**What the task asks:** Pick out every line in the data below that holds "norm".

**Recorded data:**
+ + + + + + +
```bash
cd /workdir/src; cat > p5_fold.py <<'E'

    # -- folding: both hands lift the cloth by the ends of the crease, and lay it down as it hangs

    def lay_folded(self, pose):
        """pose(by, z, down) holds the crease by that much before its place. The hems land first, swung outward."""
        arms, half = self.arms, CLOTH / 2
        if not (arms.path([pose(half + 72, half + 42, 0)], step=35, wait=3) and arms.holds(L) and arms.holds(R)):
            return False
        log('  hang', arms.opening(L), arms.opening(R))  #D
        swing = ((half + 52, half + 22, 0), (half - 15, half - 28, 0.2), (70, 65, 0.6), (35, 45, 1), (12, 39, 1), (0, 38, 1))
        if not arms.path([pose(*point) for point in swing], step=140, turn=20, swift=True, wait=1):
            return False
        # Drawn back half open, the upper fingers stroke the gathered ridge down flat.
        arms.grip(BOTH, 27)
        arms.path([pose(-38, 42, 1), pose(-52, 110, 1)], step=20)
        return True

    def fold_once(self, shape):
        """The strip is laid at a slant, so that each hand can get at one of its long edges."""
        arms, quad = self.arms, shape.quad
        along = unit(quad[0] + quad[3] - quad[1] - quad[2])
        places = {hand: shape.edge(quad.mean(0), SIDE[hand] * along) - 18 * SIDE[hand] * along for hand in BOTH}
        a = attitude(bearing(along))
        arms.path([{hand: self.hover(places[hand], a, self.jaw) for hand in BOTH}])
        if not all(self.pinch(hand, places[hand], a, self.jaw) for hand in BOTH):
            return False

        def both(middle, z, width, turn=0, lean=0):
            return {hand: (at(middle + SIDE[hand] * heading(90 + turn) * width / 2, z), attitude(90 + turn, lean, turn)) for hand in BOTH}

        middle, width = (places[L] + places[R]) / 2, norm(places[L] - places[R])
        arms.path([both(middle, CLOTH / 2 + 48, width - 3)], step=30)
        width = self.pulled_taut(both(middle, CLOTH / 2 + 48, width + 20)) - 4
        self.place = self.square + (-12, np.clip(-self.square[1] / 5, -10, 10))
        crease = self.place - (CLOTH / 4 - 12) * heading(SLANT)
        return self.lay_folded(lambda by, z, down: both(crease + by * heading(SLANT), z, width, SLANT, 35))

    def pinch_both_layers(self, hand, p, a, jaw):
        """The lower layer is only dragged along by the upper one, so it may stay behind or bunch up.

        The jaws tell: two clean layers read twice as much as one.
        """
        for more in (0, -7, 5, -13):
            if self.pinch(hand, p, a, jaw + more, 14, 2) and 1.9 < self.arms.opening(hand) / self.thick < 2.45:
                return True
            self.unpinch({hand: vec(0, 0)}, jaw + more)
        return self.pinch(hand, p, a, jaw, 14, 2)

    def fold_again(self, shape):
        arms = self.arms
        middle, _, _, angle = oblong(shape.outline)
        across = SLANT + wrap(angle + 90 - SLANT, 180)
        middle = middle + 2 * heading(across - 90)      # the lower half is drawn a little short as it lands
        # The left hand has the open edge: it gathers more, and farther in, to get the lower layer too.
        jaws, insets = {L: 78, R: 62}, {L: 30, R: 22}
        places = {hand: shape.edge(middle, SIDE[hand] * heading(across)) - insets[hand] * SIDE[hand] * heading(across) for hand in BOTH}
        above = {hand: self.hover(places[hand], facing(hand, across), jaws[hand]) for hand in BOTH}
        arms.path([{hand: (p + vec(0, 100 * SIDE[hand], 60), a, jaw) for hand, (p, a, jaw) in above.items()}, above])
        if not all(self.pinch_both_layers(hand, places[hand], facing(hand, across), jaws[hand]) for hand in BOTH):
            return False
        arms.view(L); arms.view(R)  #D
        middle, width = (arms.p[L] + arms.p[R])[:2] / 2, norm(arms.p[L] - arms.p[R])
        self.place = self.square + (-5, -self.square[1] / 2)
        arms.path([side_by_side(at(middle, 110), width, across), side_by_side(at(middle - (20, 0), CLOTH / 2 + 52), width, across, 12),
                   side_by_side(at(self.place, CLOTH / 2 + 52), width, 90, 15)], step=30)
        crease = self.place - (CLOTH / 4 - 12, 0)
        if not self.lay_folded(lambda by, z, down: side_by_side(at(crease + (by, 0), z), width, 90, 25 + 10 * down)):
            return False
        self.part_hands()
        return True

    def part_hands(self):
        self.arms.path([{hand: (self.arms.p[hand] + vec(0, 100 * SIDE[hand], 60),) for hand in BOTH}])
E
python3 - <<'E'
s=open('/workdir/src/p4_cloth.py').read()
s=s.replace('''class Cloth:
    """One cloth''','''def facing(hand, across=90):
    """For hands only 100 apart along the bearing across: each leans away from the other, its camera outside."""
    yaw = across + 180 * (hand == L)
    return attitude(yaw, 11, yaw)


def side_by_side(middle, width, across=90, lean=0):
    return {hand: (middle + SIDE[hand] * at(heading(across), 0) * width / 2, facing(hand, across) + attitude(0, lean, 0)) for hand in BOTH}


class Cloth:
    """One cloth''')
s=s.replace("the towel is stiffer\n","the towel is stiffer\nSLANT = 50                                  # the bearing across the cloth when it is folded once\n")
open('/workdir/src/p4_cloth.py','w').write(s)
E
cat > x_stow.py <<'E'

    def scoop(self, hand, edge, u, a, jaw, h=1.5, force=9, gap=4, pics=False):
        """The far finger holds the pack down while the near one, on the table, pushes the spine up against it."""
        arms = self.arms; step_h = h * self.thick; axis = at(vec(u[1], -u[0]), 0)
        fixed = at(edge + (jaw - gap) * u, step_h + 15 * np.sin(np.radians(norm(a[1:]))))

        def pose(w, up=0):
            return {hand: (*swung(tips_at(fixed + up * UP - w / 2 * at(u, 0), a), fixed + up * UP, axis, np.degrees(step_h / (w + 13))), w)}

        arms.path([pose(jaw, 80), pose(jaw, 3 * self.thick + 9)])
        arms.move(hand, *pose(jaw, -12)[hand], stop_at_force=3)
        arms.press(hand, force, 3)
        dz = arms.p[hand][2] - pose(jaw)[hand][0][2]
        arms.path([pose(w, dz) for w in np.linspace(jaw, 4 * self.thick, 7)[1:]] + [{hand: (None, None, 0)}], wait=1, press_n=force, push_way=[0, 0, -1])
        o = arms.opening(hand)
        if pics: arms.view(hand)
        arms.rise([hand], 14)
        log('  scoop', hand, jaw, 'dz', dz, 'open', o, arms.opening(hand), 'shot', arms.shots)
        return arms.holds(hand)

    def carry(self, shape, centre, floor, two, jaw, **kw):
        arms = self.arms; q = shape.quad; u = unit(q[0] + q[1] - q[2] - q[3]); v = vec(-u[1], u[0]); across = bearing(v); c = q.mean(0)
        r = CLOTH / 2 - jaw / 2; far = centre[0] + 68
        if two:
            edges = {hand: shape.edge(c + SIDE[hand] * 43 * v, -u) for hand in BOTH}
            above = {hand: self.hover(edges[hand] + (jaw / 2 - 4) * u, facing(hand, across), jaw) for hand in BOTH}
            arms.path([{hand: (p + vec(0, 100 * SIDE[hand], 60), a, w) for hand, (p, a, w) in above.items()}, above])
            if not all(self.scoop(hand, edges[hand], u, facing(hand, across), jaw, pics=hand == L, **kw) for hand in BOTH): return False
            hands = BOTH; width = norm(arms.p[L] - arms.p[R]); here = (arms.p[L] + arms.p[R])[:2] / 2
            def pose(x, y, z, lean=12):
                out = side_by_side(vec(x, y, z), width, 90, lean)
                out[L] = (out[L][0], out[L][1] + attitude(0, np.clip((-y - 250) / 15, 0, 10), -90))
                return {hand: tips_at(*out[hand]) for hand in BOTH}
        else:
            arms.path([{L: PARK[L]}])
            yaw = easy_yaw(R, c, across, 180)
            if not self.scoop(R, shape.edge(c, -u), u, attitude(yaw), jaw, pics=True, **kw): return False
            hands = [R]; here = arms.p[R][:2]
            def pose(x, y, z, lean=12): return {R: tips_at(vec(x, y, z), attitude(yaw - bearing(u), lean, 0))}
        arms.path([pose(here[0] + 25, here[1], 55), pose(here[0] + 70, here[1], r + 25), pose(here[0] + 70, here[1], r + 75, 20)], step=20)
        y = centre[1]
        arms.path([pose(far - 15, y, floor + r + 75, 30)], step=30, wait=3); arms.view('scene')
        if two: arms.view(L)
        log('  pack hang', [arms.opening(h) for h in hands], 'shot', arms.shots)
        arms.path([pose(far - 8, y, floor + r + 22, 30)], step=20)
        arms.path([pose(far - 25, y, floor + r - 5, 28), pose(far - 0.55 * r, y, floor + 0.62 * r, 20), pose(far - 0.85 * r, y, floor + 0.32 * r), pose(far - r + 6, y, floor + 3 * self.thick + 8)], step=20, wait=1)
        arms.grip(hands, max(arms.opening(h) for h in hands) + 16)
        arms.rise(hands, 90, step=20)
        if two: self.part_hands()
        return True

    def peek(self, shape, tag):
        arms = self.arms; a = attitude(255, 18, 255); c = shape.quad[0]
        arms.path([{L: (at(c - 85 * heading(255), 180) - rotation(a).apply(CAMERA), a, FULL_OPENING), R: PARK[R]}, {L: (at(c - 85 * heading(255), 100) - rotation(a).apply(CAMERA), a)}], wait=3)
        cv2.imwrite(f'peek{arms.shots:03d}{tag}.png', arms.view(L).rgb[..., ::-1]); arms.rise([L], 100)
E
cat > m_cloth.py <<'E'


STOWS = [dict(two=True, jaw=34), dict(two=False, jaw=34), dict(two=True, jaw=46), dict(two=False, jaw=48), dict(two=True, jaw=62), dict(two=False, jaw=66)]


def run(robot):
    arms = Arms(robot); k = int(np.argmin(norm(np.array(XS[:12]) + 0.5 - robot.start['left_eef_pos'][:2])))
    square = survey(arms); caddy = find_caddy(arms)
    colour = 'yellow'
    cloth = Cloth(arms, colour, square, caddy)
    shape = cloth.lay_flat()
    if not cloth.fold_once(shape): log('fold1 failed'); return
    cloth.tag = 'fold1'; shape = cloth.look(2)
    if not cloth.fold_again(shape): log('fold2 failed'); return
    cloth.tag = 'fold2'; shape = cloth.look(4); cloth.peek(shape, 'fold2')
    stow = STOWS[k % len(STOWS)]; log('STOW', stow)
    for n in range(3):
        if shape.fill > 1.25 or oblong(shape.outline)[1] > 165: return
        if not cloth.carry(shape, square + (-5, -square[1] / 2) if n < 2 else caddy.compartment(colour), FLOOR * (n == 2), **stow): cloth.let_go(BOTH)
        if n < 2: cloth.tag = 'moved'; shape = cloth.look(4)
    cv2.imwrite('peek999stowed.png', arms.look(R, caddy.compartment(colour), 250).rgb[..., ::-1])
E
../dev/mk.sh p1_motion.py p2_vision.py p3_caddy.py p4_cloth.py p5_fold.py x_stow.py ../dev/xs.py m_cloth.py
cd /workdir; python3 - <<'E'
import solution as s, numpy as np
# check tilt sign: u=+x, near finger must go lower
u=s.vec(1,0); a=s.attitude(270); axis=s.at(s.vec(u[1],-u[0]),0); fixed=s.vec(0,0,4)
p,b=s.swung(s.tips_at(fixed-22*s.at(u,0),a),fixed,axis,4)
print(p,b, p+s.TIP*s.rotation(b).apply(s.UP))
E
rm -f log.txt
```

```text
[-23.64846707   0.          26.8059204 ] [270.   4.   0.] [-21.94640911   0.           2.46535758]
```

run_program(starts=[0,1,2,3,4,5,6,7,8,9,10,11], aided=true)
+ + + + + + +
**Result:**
        middle, width = (places[L] + places[R]) / 2, norm(places[L] - places[R])
        middle, width = (arms.p[L] + arms.p[R])[:2] / 2, norm(arms.p[L] - arms.p[R])
        fixed = at(edge + (jaw - gap) * u, step_h + 15 * np.sin(np.radians(norm(a[1:]))))
            hands = BOTH; width = norm(arms.p[L] - arms.p[R]); here = (arms.p[L] + arms.p[R])[:2] / 2
    arms = Arms(robot); k = int(np.argmin(norm(np.array(XS[:12]) + 0.5 - robot.start['left_eef_pos'][:2])))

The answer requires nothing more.